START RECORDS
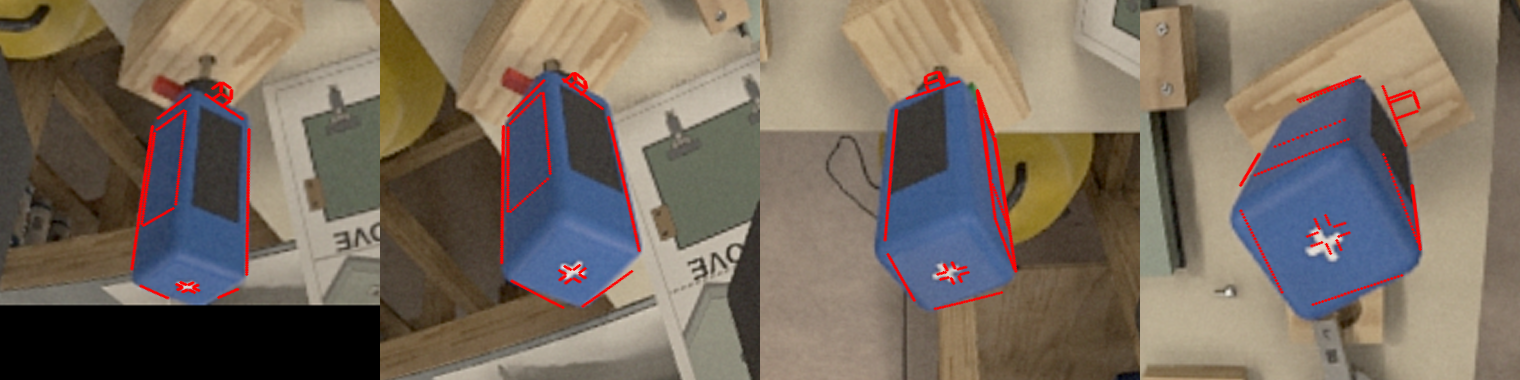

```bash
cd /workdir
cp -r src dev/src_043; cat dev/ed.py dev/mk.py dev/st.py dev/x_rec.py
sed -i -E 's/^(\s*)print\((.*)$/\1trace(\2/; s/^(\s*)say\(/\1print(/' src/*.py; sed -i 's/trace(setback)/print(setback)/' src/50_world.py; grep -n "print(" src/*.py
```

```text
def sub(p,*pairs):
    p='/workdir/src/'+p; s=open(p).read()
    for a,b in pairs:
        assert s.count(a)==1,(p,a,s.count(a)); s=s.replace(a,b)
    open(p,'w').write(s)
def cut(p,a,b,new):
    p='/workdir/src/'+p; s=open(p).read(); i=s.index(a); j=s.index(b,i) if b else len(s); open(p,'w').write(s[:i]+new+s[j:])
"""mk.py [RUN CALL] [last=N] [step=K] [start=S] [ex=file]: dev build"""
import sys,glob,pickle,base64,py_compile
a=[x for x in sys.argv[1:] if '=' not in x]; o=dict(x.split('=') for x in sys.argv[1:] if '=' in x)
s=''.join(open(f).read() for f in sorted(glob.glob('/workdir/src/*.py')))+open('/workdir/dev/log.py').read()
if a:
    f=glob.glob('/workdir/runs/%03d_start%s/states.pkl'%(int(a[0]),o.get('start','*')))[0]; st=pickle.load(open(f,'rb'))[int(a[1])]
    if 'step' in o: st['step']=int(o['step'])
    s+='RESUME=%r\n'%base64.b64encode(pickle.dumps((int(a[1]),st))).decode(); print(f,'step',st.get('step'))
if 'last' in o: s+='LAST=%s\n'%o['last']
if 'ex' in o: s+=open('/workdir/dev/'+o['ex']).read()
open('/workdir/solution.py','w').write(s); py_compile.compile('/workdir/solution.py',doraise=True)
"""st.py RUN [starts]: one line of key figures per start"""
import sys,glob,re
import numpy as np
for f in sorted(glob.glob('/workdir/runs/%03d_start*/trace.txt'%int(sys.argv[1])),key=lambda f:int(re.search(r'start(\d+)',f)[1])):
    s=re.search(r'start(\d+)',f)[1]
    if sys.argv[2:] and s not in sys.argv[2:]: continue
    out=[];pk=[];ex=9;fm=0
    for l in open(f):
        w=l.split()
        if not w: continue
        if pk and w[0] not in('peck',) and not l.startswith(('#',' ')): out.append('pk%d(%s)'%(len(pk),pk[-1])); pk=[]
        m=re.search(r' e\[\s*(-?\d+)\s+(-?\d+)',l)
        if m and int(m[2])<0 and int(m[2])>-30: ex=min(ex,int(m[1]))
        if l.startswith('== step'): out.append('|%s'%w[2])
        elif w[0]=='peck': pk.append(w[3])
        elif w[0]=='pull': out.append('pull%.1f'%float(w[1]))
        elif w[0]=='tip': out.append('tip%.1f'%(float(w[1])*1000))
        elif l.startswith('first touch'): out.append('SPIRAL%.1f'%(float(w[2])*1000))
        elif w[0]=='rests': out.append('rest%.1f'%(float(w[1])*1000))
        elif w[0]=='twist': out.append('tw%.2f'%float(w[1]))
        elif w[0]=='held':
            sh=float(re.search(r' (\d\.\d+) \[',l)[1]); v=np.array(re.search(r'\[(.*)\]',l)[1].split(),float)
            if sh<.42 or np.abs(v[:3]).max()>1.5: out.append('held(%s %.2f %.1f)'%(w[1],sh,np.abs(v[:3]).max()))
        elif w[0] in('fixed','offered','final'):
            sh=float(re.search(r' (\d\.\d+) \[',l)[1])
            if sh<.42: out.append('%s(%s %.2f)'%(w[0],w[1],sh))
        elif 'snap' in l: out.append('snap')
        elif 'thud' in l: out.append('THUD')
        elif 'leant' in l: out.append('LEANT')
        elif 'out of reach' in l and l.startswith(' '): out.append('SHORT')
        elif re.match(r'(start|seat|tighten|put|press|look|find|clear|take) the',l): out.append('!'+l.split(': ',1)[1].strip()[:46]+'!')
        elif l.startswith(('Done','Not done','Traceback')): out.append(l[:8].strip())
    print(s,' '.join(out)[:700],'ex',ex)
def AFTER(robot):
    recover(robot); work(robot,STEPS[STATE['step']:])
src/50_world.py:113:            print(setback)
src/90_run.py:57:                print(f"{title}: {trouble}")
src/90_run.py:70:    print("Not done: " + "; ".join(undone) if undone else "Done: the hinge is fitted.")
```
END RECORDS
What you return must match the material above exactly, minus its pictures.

```bash
cd /workdir
cp -r src dev/src_043; cat dev/ed.py dev/mk.py dev/st.py dev/x_rec.py
sed -i -E 's/^(\s*)print\((.*)$/\1trace(\2/; s/^(\s*)say\(/\1print(/' src/*.py; sed -i 's/trace(setback)/print(setback)/' src/50_world.py; grep -n "print(" src/*.py
```

```text
def sub(p,*pairs):
    p='/workdir/src/'+p; s=open(p).read()
    for a,b in pairs:
        assert s.count(a)==1,(p,a,s.count(a)); s=s.replace(a,b)
    open(p,'w').write(s)
def cut(p,a,b,new):
    p='/workdir/src/'+p; s=open(p).read(); i=s.index(a); j=s.index(b,i) if b else len(s); open(p,'w').write(s[:i]+new+s[j:])
"""mk.py [RUN CALL] [last=N] [step=K] [start=S] [ex=file]: dev build"""
import sys,glob,pickle,base64,py_compile
a=[x for x in sys.argv[1:] if '=' not in x]; o=dict(x.split('=') for x in sys.argv[1:] if '=' in x)
s=''.join(open(f).read() for f in sorted(glob.glob('/workdir/src/*.py')))+open('/workdir/dev/log.py').read()
if a:
    f=glob.glob('/workdir/runs/%03d_start%s/states.pkl'%(int(a[0]),o.get('start','*')))[0]; st=pickle.load(open(f,'rb'))[int(a[1])]
    if 'step' in o: st['step']=int(o['step'])
    s+='RESUME=%r\n'%base64.b64encode(pickle.dumps((int(a[1]),st))).decode(); print(f,'step',st.get('step'))
if 'last' in o: s+='LAST=%s\n'%o['last']
if 'ex' in o: s+=open('/workdir/dev/'+o['ex']).read()
open('/workdir/solution.py','w').write(s); py_compile.compile('/workdir/solution.py',doraise=True)
"""st.py RUN [starts]: one line of key figures per start"""
import sys,glob,re
import numpy as np
for f in sorted(glob.glob('/workdir/runs/%03d_start*/trace.txt'%int(sys.argv[1])),key=lambda f:int(re.search(r'start(\d+)',f)[1])):
    s=re.search(r'start(\d+)',f)[1]
    if sys.argv[2:] and s not in sys.argv[2:]: continue
    out=[];pk=[];ex=9;fm=0
    for l in open(f):
        w=l.split()
        if not w: continue
        if pk and w[0] not in('peck',) and not l.startswith(('#',' ')): out.append('pk%d(%s)'%(len(pk),pk[-1])); pk=[]
        m=re.search(r' e\[\s*(-?\d+)\s+(-?\d+)',l)
        if m and int(m[2])<0 and int(m[2])>-30: ex=min(ex,int(m[1]))
        if l.startswith('== step'): out.append('|%s'%w[2])
        elif w[0]=='peck': pk.append(w[3])
        elif w[0]=='pull': out.append('pull%.1f'%float(w[1]))
        elif w[0]=='tip': out.append('tip%.1f'%(float(w[1])*1000))
        elif l.startswith('first touch'): out.append('SPIRAL%.1f'%(float(w[2])*1000))
        elif w[0]=='rests': out.append('rest%.1f'%(float(w[1])*1000))
        elif w[0]=='twist': out.append('tw%.2f'%float(w[1]))
        elif w[0]=='held':
            sh=float(re.search(r' (\d\.\d+) \[',l)[1]); v=np.array(re.search(r'\[(.*)\]',l)[1].split(),float)
            if sh<.42 or np.abs(v[:3]).max()>1.5: out.append('held(%s %.2f %.1f)'%(w[1],sh,np.abs(v[:3]).max()))
        elif w[0] in('fixed','offered','final'):
            sh=float(re.search(r' (\d\.\d+) \[',l)[1])
            if sh<.42: out.append('%s(%s %.2f)'%(w[0],w[1],sh))
        elif 'snap' in l: out.append('snap')
        elif 'thud' in l: out.append('THUD')
        elif 'leant' in l: out.append('LEANT')
        elif 'out of reach' in l and l.startswith(' '): out.append('SHORT')
        elif re.match(r'(start|seat|tighten|put|press|look|find|clear|take) the',l): out.append('!'+l.split(': ',1)[1].strip()[:46]+'!')
        elif l.startswith(('Done','Not done','Traceback')): out.append(l[:8].strip())
    print(s,' '.join(out)[:700],'ex',ex)
def AFTER(robot):
    recover(robot); work(robot,STEPS[STATE['step']:])
src/50_world.py:113:            print(setback)
src/90_run.py:57:                print(f"{title}: {trouble}")
src/90_run.py:70:    print("Not done: " + "; ".join(undone) if undone else "Done: the hinge is fitted.")
```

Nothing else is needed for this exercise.